斗比主閲子の姑日記

姑に子どもを預けられるまでの経緯を書くつもりでBlogを初めたら、解説記事ばかりになっていました。ハンドルネーム・トップ画像は友人から頂いたものです。※一般向けの内容ではありません。

企業が内定者を新卒採用に絡めさせる、表向きには語られにくい背景

そろそろ就職活動がピークになっているころでしょうか。今年入社される内定者の方は、内定先の会社から、「就職活動を手伝ってくれ」「後輩を勧誘してくれ」という話を受けることがあると思います。

 

内定者を、無賃金でそのような採用活動に関わらせることは、まだ雇用契約を結んでいない、未就労な状態では、かなりグレーなものではあります。ただ、企業としては、お金をかけずに優秀な社員を採用しやすくなり、内定者としても就職後のキャリアを考えると積極的に関与しようとする人もいるでしょうから、大学のキャンパス内では、こういった内定者による非公式でのリクルーティング活動が行われているのを見る機会があるのではないでしょうか。

 

topisyuもかつては採用担当をしており、その時には意識的に内定者を新卒採用に関与させるようにしていました。(後輩のリクルーティングに限らず、どうしたらもっと学生にリーチしやすくなるかのヒアリング含む) その背景には、優秀な人間を楽に引っ張ってこようという以外に、もう一つ表向きには語らない意図がありました。

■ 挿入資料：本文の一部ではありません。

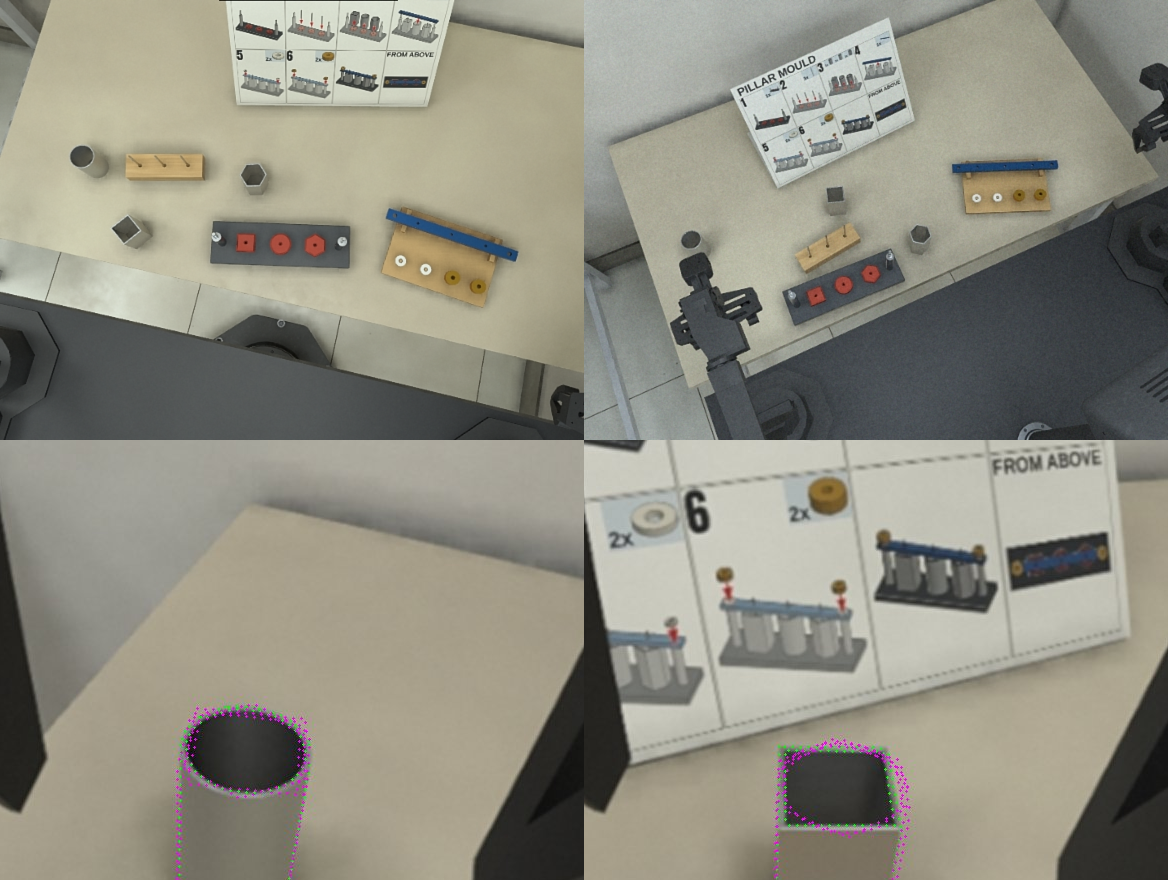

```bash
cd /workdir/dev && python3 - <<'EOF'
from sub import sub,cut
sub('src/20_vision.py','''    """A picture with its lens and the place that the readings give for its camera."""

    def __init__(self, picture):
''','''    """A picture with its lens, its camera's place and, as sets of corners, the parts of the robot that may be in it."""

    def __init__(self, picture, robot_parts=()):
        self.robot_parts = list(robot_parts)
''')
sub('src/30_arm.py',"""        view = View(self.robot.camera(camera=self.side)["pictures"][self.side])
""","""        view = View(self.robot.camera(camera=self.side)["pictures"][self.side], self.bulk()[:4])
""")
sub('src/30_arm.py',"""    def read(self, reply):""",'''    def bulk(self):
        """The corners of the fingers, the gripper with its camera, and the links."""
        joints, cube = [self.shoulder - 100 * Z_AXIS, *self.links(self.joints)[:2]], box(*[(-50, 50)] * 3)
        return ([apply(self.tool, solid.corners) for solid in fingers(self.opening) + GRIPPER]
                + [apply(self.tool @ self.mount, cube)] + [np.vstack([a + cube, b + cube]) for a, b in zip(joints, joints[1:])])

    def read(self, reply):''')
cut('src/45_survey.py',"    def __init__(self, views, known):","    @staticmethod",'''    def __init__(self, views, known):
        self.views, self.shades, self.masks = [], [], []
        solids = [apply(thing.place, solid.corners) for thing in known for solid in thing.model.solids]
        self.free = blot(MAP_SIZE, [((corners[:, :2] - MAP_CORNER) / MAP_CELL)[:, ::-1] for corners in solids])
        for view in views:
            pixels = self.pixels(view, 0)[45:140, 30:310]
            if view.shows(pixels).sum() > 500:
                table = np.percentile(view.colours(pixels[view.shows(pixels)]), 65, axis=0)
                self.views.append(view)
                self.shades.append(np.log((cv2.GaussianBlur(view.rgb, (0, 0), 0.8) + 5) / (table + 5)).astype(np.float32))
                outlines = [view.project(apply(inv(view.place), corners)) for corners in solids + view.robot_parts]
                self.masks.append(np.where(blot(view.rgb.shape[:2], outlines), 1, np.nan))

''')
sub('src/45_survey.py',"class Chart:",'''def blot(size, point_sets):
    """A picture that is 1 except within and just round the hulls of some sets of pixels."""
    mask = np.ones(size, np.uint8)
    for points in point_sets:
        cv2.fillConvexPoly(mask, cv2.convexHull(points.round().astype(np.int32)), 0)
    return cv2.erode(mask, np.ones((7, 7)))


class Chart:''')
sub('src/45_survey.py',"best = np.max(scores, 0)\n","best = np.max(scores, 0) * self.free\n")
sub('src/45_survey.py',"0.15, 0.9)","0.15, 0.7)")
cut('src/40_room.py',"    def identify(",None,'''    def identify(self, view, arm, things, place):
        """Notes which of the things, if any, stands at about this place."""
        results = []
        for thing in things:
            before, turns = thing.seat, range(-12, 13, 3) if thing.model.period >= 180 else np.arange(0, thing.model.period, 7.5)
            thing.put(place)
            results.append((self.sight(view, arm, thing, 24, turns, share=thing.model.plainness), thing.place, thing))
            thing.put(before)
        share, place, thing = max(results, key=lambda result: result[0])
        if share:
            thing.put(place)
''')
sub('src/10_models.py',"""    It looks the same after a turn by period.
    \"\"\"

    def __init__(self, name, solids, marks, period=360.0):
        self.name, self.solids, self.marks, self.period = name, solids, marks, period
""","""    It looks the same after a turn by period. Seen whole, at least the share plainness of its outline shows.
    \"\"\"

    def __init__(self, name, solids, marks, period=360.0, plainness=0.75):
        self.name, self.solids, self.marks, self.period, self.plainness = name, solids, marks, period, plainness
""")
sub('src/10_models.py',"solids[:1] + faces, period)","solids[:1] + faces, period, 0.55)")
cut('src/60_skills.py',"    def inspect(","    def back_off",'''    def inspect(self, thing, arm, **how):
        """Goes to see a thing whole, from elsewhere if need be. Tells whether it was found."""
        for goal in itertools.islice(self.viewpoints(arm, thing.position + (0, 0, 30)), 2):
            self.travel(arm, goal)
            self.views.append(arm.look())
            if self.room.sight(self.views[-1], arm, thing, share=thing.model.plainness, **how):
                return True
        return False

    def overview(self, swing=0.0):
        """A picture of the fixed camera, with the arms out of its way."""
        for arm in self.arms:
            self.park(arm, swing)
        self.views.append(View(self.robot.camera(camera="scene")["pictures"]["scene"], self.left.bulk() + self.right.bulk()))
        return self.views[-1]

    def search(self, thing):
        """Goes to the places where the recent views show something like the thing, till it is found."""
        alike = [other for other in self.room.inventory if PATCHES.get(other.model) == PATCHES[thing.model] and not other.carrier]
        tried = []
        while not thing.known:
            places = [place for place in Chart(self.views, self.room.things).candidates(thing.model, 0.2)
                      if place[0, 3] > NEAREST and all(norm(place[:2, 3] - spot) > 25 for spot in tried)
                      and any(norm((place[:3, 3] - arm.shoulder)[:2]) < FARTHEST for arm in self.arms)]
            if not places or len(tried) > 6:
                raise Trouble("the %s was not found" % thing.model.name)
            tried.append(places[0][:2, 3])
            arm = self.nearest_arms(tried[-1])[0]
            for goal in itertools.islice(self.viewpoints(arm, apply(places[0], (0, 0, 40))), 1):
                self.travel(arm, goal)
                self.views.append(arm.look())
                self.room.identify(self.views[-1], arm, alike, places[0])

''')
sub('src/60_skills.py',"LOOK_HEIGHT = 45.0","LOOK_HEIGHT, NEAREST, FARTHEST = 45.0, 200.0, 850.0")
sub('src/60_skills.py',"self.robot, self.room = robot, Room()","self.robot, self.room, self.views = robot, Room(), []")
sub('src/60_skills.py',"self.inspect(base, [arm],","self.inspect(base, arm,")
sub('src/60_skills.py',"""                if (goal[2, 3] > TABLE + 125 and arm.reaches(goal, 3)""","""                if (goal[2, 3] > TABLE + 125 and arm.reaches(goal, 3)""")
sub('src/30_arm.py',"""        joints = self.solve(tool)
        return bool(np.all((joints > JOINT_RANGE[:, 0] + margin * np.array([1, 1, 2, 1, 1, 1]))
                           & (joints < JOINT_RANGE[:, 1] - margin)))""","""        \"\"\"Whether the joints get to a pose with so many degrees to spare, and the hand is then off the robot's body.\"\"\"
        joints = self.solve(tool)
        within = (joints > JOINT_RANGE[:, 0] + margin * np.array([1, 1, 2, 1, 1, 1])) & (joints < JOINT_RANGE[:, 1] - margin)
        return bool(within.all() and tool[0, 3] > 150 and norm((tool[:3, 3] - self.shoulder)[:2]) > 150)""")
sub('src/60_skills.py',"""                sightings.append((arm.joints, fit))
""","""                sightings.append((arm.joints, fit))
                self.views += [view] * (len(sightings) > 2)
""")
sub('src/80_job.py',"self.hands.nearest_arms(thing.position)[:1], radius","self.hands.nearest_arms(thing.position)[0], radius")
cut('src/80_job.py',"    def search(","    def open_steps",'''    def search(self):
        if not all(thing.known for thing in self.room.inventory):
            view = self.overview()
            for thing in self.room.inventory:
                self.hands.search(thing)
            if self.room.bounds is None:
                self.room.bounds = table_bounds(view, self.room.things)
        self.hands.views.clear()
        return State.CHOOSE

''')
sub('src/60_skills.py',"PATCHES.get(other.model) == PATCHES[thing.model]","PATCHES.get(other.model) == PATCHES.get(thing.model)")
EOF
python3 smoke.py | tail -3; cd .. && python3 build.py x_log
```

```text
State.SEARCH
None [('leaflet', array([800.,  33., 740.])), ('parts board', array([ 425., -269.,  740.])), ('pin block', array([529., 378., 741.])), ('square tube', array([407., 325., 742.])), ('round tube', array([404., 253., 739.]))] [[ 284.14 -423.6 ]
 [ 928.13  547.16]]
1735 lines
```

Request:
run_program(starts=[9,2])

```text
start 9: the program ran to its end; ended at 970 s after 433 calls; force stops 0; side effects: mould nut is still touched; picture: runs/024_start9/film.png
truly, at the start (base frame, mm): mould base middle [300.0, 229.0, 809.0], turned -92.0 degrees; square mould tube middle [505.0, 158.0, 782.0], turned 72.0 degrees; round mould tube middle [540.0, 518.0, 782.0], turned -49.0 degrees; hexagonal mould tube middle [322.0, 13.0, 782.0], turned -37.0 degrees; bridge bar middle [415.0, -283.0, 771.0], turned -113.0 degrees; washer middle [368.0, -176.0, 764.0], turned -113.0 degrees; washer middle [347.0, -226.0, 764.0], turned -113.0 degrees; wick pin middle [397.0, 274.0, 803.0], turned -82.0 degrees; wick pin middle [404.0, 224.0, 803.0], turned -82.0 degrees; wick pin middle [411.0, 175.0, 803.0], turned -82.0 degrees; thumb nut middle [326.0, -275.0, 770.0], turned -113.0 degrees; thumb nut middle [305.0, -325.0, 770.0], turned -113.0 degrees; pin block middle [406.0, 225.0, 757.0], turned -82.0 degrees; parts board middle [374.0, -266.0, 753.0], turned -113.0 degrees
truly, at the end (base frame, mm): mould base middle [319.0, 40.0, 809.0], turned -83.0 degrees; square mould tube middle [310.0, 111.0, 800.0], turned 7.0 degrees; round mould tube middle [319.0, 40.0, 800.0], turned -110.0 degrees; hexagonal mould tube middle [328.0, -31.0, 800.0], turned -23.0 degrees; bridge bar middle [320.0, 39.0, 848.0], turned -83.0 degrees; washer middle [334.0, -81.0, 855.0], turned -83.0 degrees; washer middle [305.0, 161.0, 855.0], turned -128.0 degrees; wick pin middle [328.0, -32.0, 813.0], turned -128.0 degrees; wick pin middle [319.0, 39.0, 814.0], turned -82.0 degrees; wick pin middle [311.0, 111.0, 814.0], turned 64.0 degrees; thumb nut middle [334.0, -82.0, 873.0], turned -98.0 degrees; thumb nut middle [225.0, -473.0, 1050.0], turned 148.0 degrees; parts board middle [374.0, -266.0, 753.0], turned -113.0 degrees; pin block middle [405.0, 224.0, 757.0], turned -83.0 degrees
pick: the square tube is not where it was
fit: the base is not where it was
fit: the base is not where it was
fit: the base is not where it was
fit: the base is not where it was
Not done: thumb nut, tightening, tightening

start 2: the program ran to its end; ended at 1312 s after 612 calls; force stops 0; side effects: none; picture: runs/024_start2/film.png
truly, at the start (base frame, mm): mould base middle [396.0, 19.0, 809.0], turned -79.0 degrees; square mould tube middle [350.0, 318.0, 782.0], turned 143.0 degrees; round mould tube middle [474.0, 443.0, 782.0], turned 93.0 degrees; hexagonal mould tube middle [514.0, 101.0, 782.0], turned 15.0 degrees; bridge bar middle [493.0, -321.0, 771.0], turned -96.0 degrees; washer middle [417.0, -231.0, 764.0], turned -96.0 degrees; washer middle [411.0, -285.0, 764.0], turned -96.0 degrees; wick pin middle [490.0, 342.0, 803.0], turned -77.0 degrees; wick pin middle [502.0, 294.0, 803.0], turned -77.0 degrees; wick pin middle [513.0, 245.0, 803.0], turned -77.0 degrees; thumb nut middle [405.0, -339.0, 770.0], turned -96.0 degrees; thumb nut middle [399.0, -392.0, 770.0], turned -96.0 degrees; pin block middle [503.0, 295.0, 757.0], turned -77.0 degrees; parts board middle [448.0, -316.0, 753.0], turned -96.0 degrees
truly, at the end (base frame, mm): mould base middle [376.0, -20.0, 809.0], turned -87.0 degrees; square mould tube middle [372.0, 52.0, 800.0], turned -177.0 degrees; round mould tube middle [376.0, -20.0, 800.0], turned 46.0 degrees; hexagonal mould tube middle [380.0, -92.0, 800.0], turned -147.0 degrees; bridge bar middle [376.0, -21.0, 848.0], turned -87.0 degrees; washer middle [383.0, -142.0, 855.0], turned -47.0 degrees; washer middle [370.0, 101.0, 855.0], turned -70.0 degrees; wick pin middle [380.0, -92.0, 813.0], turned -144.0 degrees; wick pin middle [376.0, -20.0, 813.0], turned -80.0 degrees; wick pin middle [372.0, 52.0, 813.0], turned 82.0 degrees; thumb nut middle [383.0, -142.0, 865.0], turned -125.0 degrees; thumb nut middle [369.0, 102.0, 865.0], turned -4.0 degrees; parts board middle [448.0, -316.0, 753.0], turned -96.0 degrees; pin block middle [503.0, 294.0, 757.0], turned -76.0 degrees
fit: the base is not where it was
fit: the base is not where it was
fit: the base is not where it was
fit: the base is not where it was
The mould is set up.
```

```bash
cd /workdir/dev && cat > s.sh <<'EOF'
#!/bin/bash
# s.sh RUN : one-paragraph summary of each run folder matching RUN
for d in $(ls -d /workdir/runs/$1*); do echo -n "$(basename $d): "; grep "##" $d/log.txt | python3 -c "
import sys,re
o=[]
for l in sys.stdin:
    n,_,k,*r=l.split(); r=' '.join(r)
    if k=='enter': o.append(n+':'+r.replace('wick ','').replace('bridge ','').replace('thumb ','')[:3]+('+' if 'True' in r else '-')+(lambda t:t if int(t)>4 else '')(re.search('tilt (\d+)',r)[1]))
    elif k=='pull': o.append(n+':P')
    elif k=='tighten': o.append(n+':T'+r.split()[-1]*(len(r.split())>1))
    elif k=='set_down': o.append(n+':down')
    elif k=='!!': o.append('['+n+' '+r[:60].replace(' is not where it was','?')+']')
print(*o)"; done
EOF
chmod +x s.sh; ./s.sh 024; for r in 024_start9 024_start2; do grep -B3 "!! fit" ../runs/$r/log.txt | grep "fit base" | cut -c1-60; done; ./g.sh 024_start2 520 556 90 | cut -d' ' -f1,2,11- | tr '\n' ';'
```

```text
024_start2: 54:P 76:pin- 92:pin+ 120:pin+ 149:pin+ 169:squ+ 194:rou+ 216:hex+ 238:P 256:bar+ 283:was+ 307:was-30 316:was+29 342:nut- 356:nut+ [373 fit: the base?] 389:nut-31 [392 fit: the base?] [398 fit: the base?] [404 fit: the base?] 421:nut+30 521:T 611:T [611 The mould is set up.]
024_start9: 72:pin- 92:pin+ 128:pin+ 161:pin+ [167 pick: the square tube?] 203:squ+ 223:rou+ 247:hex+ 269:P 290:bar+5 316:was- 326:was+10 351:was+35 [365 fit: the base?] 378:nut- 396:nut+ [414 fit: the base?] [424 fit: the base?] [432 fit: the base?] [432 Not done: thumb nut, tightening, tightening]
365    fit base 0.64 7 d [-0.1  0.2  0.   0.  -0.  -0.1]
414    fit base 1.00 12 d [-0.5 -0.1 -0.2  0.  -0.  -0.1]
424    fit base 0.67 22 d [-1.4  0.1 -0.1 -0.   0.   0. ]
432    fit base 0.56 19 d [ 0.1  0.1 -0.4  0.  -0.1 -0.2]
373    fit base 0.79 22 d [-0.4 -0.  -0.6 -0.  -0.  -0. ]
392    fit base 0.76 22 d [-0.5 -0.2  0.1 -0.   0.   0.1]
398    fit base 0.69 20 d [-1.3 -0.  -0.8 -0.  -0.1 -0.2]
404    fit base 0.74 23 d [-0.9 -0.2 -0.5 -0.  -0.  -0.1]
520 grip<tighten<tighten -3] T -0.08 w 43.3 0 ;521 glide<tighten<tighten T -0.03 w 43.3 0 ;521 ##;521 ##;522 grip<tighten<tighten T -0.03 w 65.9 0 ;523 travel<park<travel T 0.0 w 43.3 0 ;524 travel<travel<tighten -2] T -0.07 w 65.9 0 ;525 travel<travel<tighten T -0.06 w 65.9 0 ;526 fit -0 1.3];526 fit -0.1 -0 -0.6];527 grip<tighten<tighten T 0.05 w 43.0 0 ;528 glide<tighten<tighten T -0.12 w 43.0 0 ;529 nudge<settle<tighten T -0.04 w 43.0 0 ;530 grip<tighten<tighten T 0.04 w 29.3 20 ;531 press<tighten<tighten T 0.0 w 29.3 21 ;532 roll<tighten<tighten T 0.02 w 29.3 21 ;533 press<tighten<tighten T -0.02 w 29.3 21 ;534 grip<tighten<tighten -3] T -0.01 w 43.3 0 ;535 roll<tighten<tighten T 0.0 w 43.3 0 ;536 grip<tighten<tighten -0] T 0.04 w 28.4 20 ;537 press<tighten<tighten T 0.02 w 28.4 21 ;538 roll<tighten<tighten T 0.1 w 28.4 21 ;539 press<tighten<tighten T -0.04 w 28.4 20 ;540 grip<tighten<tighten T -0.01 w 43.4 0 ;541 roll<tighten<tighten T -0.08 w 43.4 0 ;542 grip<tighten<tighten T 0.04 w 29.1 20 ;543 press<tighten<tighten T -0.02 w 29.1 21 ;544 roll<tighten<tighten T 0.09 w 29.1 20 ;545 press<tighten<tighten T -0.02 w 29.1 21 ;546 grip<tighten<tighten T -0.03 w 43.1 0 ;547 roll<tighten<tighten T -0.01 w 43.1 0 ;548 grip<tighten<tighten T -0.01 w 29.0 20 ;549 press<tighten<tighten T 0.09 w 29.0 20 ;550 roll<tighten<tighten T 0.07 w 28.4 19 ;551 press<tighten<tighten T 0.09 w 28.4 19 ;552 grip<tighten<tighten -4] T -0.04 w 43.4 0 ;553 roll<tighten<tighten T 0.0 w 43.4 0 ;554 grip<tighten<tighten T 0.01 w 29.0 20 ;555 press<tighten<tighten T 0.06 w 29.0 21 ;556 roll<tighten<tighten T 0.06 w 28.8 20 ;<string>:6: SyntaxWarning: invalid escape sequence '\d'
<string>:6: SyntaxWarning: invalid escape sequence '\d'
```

稲盛和夫の哲学―人は何のために生きるのか (PHP文庫)

※意識高い感じにするためにカタカナ語が多いのでそういうのが嫌いな方はそっ閉じを推奨します。

 

会社の理解を深め、ロイヤリティを高める

それは、内定者の会社へのロイヤリティ(忠誠心)を高めるという意図です。採用を担当する人間としては、優秀な人間を獲得する以外に、その人間をいかにリテンション(維持、引き留め)するかも考えます。お金をかけて広報し、忙しい中つまらないESに目を通し、面接して、(場合によっては紹介会社にお金を払った上で)すぐに退職されてしまっては、元も子もありません。

 

金銭的な対価や権限を増やすことは確かに従業員を引き留めすることに有効な手段ではありますが、いかに会社への忠誠心や帰属心を高めるかも同時に考えることになります。ジャンプスキーの原田雅彦選手は高い忠誠心からプロにならず雪印乳業に勤めています。

 

個人としては、会社への忠誠心や帰属心は皆無だとしても、ミッションとしては、従業員の忠誠心や帰属心を高めるというのがありますから、自分が採用に関わった人間が高い忠誠心でもって、会社に貢献し続けて欲しいという考えはあるわけです。

 

その一環として、内定者に新卒採用への関与があります。(若手の関与も同じ効果があります。)

 

仕組みはサークル勧誘や宗教勧誘と同じ

やっていることは、大学のサークル勧誘や宗教勧誘と同じです。勧誘活動をしている人間がどこまで意識的かは分かりませんが、宗教では特に、ヒエラルキーの下部にいる、入信したばかりの信者に、駅前や訪問によって勧誘活動をさせているかと思います。

 

勧誘プロセスで良い結果を出すには、まずは自分が所属している母体についてしっかりした理解があり、かつセールポイントを上手く伝えなければなりません。勧誘をするために勧誘者は自主的に勉強するようになります。人を説得するために覚えた文句で、知らず知らずのうちに自らを説得するようになります。(実際にはその母体のセールスポイントは、若手であることもあり十分に享受できていないにも関わらず)

 

また、実際に勧誘活動をしていると、苦労と、成功した時の喜びがあります。成功は、上位者による「よく頑張ったね」で大丈夫です。上位者からの高評価を得ることで、人間は、苦労を苦労としているだけでは耐えられないので、苦労がその人の中では『いい思い出』といった成功体験に変換されます。

 

更に、仮にその勧誘活動で入った人間がいると、自分の成功体験を崩さないために、その人間にもっと自分の母体を知ってもらいたい、辞めないでもらいたいと、積極的に関わろうとします。連鎖ができます。

 

同じことが、内定者の採用活動への関与で期待できるわけです。

 

 

締め

 

『踊る阿呆に見る阿呆、同じ阿呆なら踊らにゃ損損』という言葉があります。確かに、巻き込まれて一緒にやった方が楽しい。でも、気付いたら何かに取り込まれていることもあります。

 

組織体への忠誠心を持つことはそこで生きていく上では楽になることになっても、時には、その忠誠心を上手く使われて対価を抑えられることもあります。新卒採用に限らず、組織自体を、忠誠心が高くなるように作り変えている会社もありますので、自分の忠誠心に見合う対価を得られているか、冷静に見極める機会があるといいのではと思います。